I bet your thinking, “That’s great Dana, but I haven’t got the foggiest idea what to do with it.” I suggest making your own seaweed sprinkles by pulverize nori and kombu sheets in a blender, then add some sesame seeds and oregano. I sprinkle this on everything I’m making and putt it on the table with the salt and pepper. You’ll find yourself reaching for it a lot!

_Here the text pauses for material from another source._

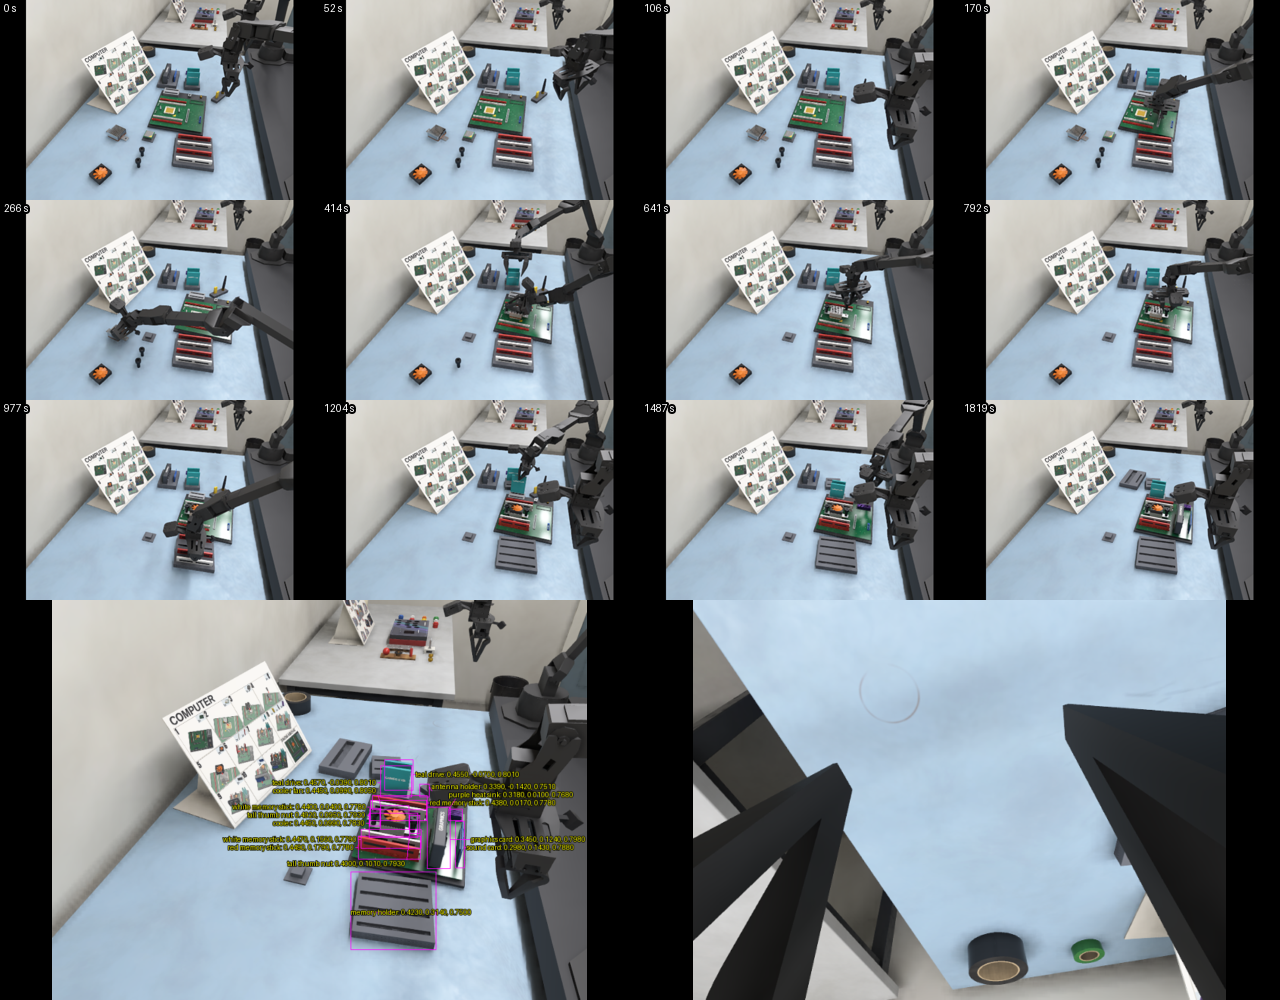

Also familiarize yourself with the seaweeds of the world and its culinary uses. (I found it interesting that there is not any known poisonous seaweed to humans and it is located in all oceans.) Start finding ways of incorporating it into your cooking. Get playful and curious here, it will pay off!
I decided to do just that and have been playing with many types of seaweed in the kitchen. I started making dashi, which is a Japanese soup stock made with kombu seaweed (which is kelp, yup, kelp). It is the base of many Japanese’s dishes. I also made a fish soup out of the dashi that was wonderful! Here is my dashi recipe.
How to make Dana Dashi
This is Dana Dashi, other words, not traditional. If you want traditional, remove the ginger and add bonito flakes. You can get the kombu and other sea veggies at Mother nature’s and bonito flakes at an Asian store in Portland or order online.
A 4 inch square piece of kombu (or there abouts)
A piece of fresh ginger, about the size of two fingers, cut into thin slices.
6-8 shitake mushrooms, sliced
1 quart of water
Get out a nice stainless steel pot and place the kombu, mushrooms and ginger in it. Cover with the water and soak for 30 minutes. (No heat) Set the saucepan over mediumish heat until the water just starts to boil. Remove the seaweed and keep the ginger in it and simmer for about 10-15 minutes. When it is cool, pour the liquid through a fine mesh strainer or 2 layers of cheesecloth and into a bowl. Ta daaa! You have Dana dashi. That wasn’t hard, was it? Store it in the fridge for up to 1 week. Compost the strained out stuff.
- 1.5 cups of dashi or chicken stock
- 1 tablespoon of sake(or use a white wine)
- A pinch of coconut sugar
- 2 teaspoons of coconut aminos
- ¼ teaspoon of sesame oil
- 1 tablespoon of finely grated fresh ginger root
- 3 large eggs
- ½ cup of fresh shelled peas
- OR ½ cup of frozen peas
- OR 1 cup of chopped fresh pea pods
- ¾ cup of baby shrimp, cooked
- ½ cup of chopped shitake mushrooms
- 2 green onions, thinly sliced
- Pick out 4 small heat proof bowls of ramekins to make your Chawan Mushi and turn on the oven to 375 degrees. In a medium mixing bowl, combine dashi stock, 1 tablespoon of sake and sugar in a bowl and stir till the sugar is dissolved. Add the soy sauce, sesame oil and the ginger and mix some more. Measure out 4 tablespoons of this mix into a small cup and set it aside for now.
- Gently whisk the eggs up in a bowl. Do this so gently that you do not create any bubbles in it. Gently stir the bulk of the dashi mixture into the eggs. Divide the peas, shrimp, mushrooms and green onions among your four ramekins, saving out some for garnishes. Pour the egg mixture over the veggie-shrimp mixture.
- Get out a rectangle glass baking dish (9×13 works) and set the ramekins in there. Set in the oven and fill the baking dish with water till is about halfway of the ramekins. Bake at 375 for 5 minutes then turn the heat down to 325 and bake for 25 minutes and check for doneness. The custard is set when it is still quite jiggly and if you poke it with a toothpick or knife it produced clear dashi like fuild. If it isn’t quite done yet, keep baking and checking every 5 minutes so you don’t overcook it. Garnish with the saved veggies and shrimp then add one tablespoon per ramekin of the reserved dashi mix and serve up with a smile.